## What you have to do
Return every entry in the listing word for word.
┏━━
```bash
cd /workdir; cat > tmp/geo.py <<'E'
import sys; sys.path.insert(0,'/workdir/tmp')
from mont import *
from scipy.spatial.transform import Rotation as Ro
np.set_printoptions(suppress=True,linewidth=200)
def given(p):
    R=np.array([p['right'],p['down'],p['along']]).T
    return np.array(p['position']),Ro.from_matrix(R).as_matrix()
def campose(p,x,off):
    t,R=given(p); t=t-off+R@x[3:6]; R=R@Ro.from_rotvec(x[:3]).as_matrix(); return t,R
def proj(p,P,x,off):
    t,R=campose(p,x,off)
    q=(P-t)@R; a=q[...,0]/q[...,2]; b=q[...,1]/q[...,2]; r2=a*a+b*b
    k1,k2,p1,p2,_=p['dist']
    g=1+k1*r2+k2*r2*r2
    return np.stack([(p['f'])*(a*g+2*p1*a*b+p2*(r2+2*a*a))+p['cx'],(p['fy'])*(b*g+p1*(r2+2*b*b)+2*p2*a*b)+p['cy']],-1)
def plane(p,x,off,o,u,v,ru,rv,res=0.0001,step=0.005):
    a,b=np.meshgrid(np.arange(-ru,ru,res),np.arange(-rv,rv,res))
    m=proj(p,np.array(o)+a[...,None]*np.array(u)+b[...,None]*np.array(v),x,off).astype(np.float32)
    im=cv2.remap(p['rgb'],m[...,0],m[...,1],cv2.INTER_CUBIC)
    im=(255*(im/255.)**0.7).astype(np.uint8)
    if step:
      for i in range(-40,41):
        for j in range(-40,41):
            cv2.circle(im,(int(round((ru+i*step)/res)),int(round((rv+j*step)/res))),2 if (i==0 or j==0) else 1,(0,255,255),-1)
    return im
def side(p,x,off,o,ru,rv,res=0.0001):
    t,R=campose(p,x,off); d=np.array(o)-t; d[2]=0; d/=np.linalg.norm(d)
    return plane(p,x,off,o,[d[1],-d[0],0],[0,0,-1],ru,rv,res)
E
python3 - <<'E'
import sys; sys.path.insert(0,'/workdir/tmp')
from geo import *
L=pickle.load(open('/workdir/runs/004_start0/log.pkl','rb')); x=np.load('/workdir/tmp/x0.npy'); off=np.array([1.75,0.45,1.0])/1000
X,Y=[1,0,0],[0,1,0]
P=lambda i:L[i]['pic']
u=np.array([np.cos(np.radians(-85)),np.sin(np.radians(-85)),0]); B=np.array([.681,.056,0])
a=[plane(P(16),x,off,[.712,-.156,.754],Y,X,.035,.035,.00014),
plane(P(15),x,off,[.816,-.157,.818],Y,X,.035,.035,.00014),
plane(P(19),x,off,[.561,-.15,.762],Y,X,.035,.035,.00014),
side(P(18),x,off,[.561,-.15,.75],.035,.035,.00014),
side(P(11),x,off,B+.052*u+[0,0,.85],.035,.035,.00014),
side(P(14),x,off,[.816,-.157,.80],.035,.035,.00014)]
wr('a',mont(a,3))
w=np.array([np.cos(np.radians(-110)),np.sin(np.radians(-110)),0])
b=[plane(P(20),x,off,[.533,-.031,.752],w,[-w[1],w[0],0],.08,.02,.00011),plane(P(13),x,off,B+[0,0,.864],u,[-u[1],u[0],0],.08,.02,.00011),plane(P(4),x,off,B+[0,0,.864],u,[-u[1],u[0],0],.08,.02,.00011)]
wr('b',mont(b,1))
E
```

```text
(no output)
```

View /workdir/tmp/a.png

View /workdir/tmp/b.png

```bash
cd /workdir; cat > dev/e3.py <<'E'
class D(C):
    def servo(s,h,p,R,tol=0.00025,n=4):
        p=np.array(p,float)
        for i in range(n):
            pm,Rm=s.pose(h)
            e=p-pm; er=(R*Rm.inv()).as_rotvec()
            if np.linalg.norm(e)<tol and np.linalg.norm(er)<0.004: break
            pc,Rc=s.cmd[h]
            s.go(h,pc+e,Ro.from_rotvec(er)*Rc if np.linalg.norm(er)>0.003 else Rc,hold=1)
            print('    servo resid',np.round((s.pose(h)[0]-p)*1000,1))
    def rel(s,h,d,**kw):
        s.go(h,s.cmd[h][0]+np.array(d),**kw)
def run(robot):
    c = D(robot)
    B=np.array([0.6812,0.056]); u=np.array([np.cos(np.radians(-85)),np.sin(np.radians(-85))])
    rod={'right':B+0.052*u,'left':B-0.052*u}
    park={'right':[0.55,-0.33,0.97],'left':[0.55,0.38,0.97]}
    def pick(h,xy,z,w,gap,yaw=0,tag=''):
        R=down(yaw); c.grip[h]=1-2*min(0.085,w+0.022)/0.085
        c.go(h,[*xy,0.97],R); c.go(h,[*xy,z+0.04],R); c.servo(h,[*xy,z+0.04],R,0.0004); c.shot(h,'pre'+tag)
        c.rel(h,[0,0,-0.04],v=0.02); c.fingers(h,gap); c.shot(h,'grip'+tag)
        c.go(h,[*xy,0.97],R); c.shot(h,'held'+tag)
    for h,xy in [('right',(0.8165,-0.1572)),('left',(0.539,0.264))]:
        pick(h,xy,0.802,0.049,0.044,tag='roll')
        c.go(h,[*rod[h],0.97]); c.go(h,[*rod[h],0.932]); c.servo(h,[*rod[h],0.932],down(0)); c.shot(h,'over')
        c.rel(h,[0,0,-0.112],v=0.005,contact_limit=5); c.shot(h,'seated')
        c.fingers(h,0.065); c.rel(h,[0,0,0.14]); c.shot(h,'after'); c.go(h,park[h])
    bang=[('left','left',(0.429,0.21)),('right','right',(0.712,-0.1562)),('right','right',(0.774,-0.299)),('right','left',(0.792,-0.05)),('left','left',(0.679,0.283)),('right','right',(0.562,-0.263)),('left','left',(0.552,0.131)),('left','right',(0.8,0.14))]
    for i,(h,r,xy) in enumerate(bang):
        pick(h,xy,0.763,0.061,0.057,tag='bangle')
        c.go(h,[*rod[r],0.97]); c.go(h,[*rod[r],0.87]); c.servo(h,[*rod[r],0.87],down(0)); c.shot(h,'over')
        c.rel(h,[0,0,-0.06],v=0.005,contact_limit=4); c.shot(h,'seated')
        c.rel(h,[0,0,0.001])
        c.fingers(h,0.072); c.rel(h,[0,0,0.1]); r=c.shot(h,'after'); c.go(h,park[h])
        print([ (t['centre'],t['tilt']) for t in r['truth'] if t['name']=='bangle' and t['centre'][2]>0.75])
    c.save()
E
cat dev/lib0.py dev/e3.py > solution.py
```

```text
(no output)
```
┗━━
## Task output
```bash
cd /workdir; cat > tmp/geo.py <<'E'
import sys; sys.path.insert(0,'/workdir/tmp')
from mont import *
from scipy.spatial.transform import Rotation as Ro
np.set_printoptions(suppress=True,linewidth=200)
def given(p):
    R=np.array([p['right'],p['down'],p['along']]).T
    return np.array(p['position']),Ro.from_matrix(R).as_matrix()
def campose(p,x,off):
    t,R=given(p); t=t-off+R@x[3:6]; R=R@Ro.from_rotvec(x[:3]).as_matrix(); return t,R
def proj(p,P,x,off):
    t,R=campose(p,x,off)
    q=(P-t)@R; a=q[...,0]/q[...,2]; b=q[...,1]/q[...,2]; r2=a*a+b*b
    k1,k2,p1,p2,_=p['dist']
    g=1+k1*r2+k2*r2*r2
    return np.stack([(p['f'])*(a*g+2*p1*a*b+p2*(r2+2*a*a))+p['cx'],(p['fy'])*(b*g+p1*(r2+2*b*b)+2*p2*a*b)+p['cy']],-1)
def plane(p,x,off,o,u,v,ru,rv,res=0.0001,step=0.005):
    a,b=np.meshgrid(np.arange(-ru,ru,res),np.arange(-rv,rv,res))
    m=proj(p,np.array(o)+a[...,None]*np.array(u)+b[...,None]*np.array(v),x,off).astype(np.float32)
    im=cv2.remap(p['rgb'],m[...,0],m[...,1],cv2.INTER_CUBIC)
    im=(255*(im/255.)**0.7).astype(np.uint8)
    if step:
      for i in range(-40,41):
        for j in range(-40,41):
            cv2.circle(im,(int(round((ru+i*step)/res)),int(round((rv+j*step)/res))),2 if (i==0 or j==0) else 1,(0,255,255),-1)
    return im
def side(p,x,off,o,ru,rv,res=0.0001):
    t,R=campose(p,x,off); d=np.array(o)-t; d[2]=0; d/=np.linalg.norm(d)
    return plane(p,x,off,o,[d[1],-d[0],0],[0,0,-1],ru,rv,res)
E
python3 - <<'E'
import sys; sys.path.insert(0,'/workdir/tmp')
from geo import *
L=pickle.load(open('/workdir/runs/004_start0/log.pkl','rb')); x=np.load('/workdir/tmp/x0.npy'); off=np.array([1.75,0.45,1.0])/1000
X,Y=[1,0,0],[0,1,0]
P=lambda i:L[i]['pic']
u=np.array([np.cos(np.radians(-85)),np.sin(np.radians(-85)),0]); B=np.array([.681,.056,0])
a=[plane(P(16),x,off,[.712,-.156,.754],Y,X,.035,.035,.00014),
plane(P(15),x,off,[.816,-.157,.818],Y,X,.035,.035,.00014),
plane(P(19),x,off,[.561,-.15,.762],Y,X,.035,.035,.00014),
side(P(18),x,off,[.561,-.15,.75],.035,.035,.00014),
side(P(11),x,off,B+.052*u+[0,0,.85],.035,.035,.00014),
side(P(14),x,off,[.816,-.157,.80],.035,.035,.00014)]
wr('a',mont(a,3))
w=np.array([np.cos(np.radians(-110)),np.sin(np.radians(-110)),0])
b=[plane(P(20),x,off,[.533,-.031,.752],w,[-w[1],w[0],0],.08,.02,.00011),plane(P(13),x,off,B+[0,0,.864],u,[-u[1],u[0],0],.08,.02,.00011),plane(P(4),x,off,B+[0,0,.864],u,[-u[1],u[0],0],.08,.02,.00011)]
wr('b',mont(b,1))
E
```

```text
(no output)
```

View /workdir/tmp/a.png

View /workdir/tmp/b.png

```bash
cd /workdir; cat > dev/e3.py <<'E'
class D(C):
    def servo(s,h,p,R,tol=0.00025,n=4):
        p=np.array(p,float)
        for i in range(n):
            pm,Rm=s.pose(h)
            e=p-pm; er=(R*Rm.inv()).as_rotvec()
            if np.linalg.norm(e)<tol and np.linalg.norm(er)<0.004: break
            pc,Rc=s.cmd[h]
            s.go(h,pc+e,Ro.from_rotvec(er)*Rc if np.linalg.norm(er)>0.003 else Rc,hold=1)
            print('    servo resid',np.round((s.pose(h)[0]-p)*1000,1))
    def rel(s,h,d,**kw):
        s.go(h,s.cmd[h][0]+np.array(d),**kw)
def run(robot):
    c = D(robot)
    B=np.array([0.6812,0.056]); u=np.array([np.cos(np.radians(-85)),np.sin(np.radians(-85))])
    rod={'right':B+0.052*u,'left':B-0.052*u}
    park={'right':[0.55,-0.33,0.97],'left':[0.55,0.38,0.97]}
    def pick(h,xy,z,w,gap,yaw=0,tag=''):
        R=down(yaw); c.grip[h]=1-2*min(0.085,w+0.022)/0.085
        c.go(h,[*xy,0.97],R); c.go(h,[*xy,z+0.04],R); c.servo(h,[*xy,z+0.04],R,0.0004); c.shot(h,'pre'+tag)
        c.rel(h,[0,0,-0.04],v=0.02); c.fingers(h,gap); c.shot(h,'grip'+tag)
        c.go(h,[*xy,0.97],R); c.shot(h,'held'+tag)
    for h,xy in [('right',(0.8165,-0.1572)),('left',(0.539,0.264))]:
        pick(h,xy,0.802,0.049,0.044,tag='roll')
        c.go(h,[*rod[h],0.97]); c.go(h,[*rod[h],0.932]); c.servo(h,[*rod[h],0.932],down(0)); c.shot(h,'over')
        c.rel(h,[0,0,-0.112],v=0.005,contact_limit=5); c.shot(h,'seated')
        c.fingers(h,0.065); c.rel(h,[0,0,0.14]); c.shot(h,'after'); c.go(h,park[h])
    bang=[('left','left',(0.429,0.21)),('right','right',(0.712,-0.1562)),('right','right',(0.774,-0.299)),('right','left',(0.792,-0.05)),('left','left',(0.679,0.283)),('right','right',(0.562,-0.263)),('left','left',(0.552,0.131)),('left','right',(0.8,0.14))]
    for i,(h,r,xy) in enumerate(bang):
        pick(h,xy,0.763,0.061,0.057,tag='bangle')
        c.go(h,[*rod[r],0.97]); c.go(h,[*rod[r],0.87]); c.servo(h,[*rod[r],0.87],down(0)); c.shot(h,'over')
        c.rel(h,[0,0,-0.06],v=0.005,contact_limit=4); c.shot(h,'seated')
        c.rel(h,[0,0,0.001])
        c.fingers(h,0.072); c.rel(h,[0,0,0.1]); r=c.shot(h,'after'); c.go(h,park[h])
        print([ (t['centre'],t['tilt']) for t in r['truth'] if t['name']=='bangle' and t['centre'][2]>0.75])
    c.save()
E
cat dev/lib0.py dev/e3.py > solution.py
```

```text
(no output)
```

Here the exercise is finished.